Question

Suppose $U$ is the power set of the set $S=\{1,2,3,4,5,6\}$. For any $TϵU$, let $|T|$ denote the number of elements in $T$ and $T^{{}^{\prime }}$ denote the complement of $T$. For any $T,RϵU$, let $TR$ be the set of all elements in $T$ which are not in $R$. Which one of the following is true?

• A. $\forall XϵU(|X|=|X^{{}^{\prime }}|)$
• B. $\exists XϵU\forall YϵU(|X|=5,|Y|=5)$ and $X\cap Y=\Phi$
• C. $\forall XϵU\forall YϵU(|X|=2,|Y|=3)$ and $X$\$Y=\Phi$
• D. $\forall XϵU\forall YϵU$ ($X$ \ $Y=Y^{{}^{\prime }}$ \ $X^{{}^{\prime }})$

Answer 1

The correct option is D $\forall XϵU\forall YϵU$ ($X$ \ $Y=Y^{{}^{\prime }}$ \ $X^{{}^{\prime }})$

$S=\{1,2,3,4,5,6\}$
$U$ is the power set of $S\Rightarrow U=P\left(S\right)$
$U=\left\{\right\{\left\}\right\{1\},\{2\},\dots \{1,2\},\{1,3\},\dots \{1,2,3\},\dots \{1,2,3,4\},\dots \{1,2,3,4,5\}\dots \{1,2,3,4,5,6\left\}\right\}$
$|U|=2^6=64\text{elements}$
$TϵU\Rightarrow T^{{}^{\prime }}ϵU$
$RϵU,T$ \ $R=T-R$
(a) $\forall XϵU(|X|=|X^{{}^{\prime }}|)$ means that every subset of $S$ has same size as its complement.
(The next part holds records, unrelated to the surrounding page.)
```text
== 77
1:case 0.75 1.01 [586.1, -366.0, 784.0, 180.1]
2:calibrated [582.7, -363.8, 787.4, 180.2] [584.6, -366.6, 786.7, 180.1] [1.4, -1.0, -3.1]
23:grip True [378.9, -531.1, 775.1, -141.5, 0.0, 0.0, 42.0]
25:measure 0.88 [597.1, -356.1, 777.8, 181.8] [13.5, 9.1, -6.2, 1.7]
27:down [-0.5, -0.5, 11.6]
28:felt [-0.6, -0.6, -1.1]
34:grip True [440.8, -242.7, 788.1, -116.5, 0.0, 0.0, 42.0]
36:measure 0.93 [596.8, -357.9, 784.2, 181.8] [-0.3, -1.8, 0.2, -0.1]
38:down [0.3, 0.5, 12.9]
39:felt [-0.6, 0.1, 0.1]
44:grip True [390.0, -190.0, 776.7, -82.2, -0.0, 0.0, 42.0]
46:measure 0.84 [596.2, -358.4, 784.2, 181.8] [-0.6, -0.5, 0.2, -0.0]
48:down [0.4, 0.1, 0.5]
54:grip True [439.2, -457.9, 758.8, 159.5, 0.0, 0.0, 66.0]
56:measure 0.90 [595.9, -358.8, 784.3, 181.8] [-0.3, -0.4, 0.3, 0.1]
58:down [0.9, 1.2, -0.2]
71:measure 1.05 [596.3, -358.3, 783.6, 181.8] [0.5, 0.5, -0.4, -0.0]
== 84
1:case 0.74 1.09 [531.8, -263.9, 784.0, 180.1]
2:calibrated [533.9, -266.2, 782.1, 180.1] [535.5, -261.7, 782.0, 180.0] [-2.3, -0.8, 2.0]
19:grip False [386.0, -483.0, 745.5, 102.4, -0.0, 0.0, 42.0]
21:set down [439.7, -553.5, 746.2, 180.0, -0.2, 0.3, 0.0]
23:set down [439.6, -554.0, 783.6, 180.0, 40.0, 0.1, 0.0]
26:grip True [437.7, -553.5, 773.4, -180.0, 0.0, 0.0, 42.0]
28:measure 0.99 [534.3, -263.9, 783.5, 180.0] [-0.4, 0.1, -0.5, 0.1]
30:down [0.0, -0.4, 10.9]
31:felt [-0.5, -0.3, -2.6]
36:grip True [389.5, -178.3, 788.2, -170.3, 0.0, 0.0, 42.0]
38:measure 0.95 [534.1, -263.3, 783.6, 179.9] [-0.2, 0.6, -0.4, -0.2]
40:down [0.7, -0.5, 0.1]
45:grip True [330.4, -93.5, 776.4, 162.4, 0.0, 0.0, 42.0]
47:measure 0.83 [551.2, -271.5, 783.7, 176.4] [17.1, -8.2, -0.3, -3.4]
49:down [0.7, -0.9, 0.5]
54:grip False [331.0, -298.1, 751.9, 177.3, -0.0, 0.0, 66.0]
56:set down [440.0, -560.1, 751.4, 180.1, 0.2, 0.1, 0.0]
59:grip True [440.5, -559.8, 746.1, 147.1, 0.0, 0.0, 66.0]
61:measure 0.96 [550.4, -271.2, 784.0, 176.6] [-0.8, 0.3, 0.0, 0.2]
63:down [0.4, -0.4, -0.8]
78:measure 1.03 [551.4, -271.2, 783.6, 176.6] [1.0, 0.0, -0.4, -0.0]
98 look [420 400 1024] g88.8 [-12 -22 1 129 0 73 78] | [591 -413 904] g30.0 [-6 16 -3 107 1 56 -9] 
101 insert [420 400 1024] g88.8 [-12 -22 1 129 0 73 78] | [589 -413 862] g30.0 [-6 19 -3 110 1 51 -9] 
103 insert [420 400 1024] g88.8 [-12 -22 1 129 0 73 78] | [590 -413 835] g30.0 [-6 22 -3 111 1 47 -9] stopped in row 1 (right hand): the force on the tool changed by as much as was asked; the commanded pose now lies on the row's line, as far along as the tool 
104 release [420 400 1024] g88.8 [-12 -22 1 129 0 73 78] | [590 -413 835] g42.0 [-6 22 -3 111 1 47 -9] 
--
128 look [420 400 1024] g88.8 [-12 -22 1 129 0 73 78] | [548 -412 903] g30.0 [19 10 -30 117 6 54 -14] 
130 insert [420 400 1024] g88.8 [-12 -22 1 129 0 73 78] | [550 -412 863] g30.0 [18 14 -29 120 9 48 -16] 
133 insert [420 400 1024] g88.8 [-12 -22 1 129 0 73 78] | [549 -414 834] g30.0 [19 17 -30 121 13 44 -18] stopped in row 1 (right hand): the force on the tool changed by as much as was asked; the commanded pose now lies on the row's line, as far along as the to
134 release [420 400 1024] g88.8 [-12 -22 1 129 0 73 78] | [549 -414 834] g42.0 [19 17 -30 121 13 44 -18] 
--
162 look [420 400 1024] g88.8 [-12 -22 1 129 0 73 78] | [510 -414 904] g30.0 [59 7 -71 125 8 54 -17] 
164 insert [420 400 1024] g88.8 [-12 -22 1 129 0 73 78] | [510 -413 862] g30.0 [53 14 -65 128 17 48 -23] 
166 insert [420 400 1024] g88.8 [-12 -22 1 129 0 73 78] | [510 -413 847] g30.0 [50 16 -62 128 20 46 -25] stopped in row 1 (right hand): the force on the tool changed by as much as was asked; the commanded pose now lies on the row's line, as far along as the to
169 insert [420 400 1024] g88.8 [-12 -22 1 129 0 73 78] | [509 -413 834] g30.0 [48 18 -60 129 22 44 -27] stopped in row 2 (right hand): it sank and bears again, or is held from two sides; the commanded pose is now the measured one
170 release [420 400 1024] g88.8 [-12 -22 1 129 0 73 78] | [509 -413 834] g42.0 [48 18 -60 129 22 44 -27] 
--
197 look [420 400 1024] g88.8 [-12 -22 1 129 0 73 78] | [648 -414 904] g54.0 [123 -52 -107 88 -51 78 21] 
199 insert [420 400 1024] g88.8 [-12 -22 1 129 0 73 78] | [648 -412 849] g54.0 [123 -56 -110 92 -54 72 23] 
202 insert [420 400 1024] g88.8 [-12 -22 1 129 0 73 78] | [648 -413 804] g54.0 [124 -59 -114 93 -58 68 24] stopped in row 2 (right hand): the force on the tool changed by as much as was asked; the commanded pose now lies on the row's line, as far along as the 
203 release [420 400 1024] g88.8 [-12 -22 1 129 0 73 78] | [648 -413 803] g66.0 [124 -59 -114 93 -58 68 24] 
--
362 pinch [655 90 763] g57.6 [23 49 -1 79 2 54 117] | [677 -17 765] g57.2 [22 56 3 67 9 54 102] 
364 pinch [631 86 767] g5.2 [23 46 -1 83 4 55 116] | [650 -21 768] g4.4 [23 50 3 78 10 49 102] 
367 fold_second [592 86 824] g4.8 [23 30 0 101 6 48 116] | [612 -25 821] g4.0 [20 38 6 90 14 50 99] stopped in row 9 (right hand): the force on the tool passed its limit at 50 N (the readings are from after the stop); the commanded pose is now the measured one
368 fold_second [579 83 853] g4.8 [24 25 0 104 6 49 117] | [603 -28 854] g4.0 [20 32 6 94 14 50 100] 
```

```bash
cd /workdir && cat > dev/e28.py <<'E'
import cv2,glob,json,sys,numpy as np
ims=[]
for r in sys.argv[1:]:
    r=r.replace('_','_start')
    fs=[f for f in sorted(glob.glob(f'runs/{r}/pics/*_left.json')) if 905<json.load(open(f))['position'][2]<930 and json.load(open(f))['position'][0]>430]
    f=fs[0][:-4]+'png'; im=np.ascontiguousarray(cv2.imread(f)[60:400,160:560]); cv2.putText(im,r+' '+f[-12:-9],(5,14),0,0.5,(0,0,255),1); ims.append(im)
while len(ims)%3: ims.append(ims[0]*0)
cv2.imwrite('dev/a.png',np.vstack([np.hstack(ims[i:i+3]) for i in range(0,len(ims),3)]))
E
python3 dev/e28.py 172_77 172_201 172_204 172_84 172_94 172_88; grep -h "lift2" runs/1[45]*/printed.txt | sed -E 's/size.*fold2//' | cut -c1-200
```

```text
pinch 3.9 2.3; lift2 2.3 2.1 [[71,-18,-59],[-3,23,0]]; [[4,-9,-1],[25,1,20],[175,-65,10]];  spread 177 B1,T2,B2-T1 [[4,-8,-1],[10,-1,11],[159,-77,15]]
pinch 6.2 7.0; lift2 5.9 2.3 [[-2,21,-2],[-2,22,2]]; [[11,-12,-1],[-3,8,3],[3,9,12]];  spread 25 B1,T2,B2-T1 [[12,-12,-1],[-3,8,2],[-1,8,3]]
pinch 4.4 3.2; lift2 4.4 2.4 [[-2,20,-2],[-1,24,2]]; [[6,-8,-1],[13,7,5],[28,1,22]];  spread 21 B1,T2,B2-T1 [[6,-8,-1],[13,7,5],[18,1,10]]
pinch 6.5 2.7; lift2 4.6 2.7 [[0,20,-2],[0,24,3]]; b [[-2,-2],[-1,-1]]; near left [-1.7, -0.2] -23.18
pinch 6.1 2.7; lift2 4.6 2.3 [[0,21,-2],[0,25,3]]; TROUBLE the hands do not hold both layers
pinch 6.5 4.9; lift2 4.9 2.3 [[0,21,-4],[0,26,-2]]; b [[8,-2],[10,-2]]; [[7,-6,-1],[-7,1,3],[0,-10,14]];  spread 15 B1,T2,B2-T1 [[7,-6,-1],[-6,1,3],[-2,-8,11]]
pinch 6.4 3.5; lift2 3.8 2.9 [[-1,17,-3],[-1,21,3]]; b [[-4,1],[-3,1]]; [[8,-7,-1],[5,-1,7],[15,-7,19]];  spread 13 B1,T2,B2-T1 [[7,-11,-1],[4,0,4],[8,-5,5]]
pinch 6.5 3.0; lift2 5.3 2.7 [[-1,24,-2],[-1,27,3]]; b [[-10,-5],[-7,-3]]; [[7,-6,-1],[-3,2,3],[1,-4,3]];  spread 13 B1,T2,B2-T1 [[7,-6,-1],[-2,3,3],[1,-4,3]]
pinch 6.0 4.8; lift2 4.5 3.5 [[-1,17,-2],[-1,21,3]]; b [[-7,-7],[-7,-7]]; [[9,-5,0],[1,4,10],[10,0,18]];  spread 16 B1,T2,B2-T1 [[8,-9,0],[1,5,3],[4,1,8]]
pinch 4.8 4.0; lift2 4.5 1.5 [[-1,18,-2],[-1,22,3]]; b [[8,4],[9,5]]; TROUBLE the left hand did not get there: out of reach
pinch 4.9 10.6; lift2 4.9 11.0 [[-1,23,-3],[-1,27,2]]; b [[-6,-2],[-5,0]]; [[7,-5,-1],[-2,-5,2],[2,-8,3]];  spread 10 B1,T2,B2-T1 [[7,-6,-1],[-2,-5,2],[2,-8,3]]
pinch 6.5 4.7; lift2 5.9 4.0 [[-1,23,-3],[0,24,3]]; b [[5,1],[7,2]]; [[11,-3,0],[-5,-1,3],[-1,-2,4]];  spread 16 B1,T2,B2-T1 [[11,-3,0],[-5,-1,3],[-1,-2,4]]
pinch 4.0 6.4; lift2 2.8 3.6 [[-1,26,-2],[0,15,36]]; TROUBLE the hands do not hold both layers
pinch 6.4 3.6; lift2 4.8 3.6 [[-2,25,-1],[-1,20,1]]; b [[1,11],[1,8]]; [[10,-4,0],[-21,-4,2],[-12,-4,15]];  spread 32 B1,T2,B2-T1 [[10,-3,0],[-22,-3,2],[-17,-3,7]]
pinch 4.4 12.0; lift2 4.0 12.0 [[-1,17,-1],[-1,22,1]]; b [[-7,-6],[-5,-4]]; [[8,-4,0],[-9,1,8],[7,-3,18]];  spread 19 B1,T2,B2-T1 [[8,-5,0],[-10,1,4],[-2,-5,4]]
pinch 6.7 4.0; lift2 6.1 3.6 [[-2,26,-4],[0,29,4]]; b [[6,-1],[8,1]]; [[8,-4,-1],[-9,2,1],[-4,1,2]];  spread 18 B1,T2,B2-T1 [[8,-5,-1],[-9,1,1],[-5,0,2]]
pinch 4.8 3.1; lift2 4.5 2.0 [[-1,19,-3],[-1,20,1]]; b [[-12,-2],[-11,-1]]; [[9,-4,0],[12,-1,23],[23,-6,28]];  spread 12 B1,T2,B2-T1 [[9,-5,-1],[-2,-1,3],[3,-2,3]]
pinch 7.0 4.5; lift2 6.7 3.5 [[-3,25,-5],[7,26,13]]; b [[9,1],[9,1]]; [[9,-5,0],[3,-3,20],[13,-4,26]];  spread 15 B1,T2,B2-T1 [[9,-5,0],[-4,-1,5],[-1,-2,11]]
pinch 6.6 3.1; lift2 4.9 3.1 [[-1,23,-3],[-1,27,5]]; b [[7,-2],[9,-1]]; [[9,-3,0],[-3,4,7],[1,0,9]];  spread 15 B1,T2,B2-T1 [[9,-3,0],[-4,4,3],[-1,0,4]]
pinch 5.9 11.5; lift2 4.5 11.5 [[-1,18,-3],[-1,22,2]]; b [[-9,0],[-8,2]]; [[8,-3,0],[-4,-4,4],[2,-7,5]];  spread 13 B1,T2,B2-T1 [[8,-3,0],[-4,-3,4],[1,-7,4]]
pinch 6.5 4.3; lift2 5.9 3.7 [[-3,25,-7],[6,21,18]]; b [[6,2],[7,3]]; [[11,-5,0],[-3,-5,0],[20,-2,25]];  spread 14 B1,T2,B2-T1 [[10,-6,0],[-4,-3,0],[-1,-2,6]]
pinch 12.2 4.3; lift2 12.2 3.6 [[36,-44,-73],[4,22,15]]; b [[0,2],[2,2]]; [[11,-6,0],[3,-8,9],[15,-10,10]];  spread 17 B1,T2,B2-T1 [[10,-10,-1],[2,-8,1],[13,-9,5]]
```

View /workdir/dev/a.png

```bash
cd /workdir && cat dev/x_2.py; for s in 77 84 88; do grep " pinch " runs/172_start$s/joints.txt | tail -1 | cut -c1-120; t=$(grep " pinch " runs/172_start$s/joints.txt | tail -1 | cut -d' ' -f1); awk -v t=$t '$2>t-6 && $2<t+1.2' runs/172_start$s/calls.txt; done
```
Clearly this is False.
(For example, $\left\{1\right\}ϵU$, and complement of $\left\{1\right\}=\{2,3,4,5,6\})$

(b)$\exists XϵU\forall YϵU(|X|=5,|Y|=5)$ and $X\cap Y=\Phi$ means that there are two 5 element subsets of $S$ which have nothing in common. This clearly False.
Since any two 5 element subsets will have atleast 4 elements in common.

(c) $\forall XϵU\forall YϵU(|X|=2,|Y|=3)$ and $X$\$Y=\Phi$ means that every 2 element subset $X$ and every 3 element subset $Y$ will have $X-Y=0$ i.e., $X\subseteq Y$.
This is clearly False as can be seen from the example $X=\{1,2\},Y=\{3,4,5\}$ where $X\text{/}\subseteq Y$

(d) $\forall XϵU\forall YϵU$ ($X$ \ $Y=Y^{{}^{\prime }}$ \ $X^{{}^{\prime }})$ means that for any two subsets $X$ and $Y$, $X$ \ $Y=Y^{{}^{\prime }}$\ $X^{{}^{\prime }}$
i.e. $X-Y=Y^{{}^{\prime }}-X^{{}^{\prime }}$.
This is clearly True since by boolean algebra
LHS $=X-Y=X{Y}^{{}^{\prime }}$.
RHS $=Y^{{}^{\prime }}-X^{{}^{\prime }}=Y^{{}^{\prime }}X$ and therefore LHS = RHS.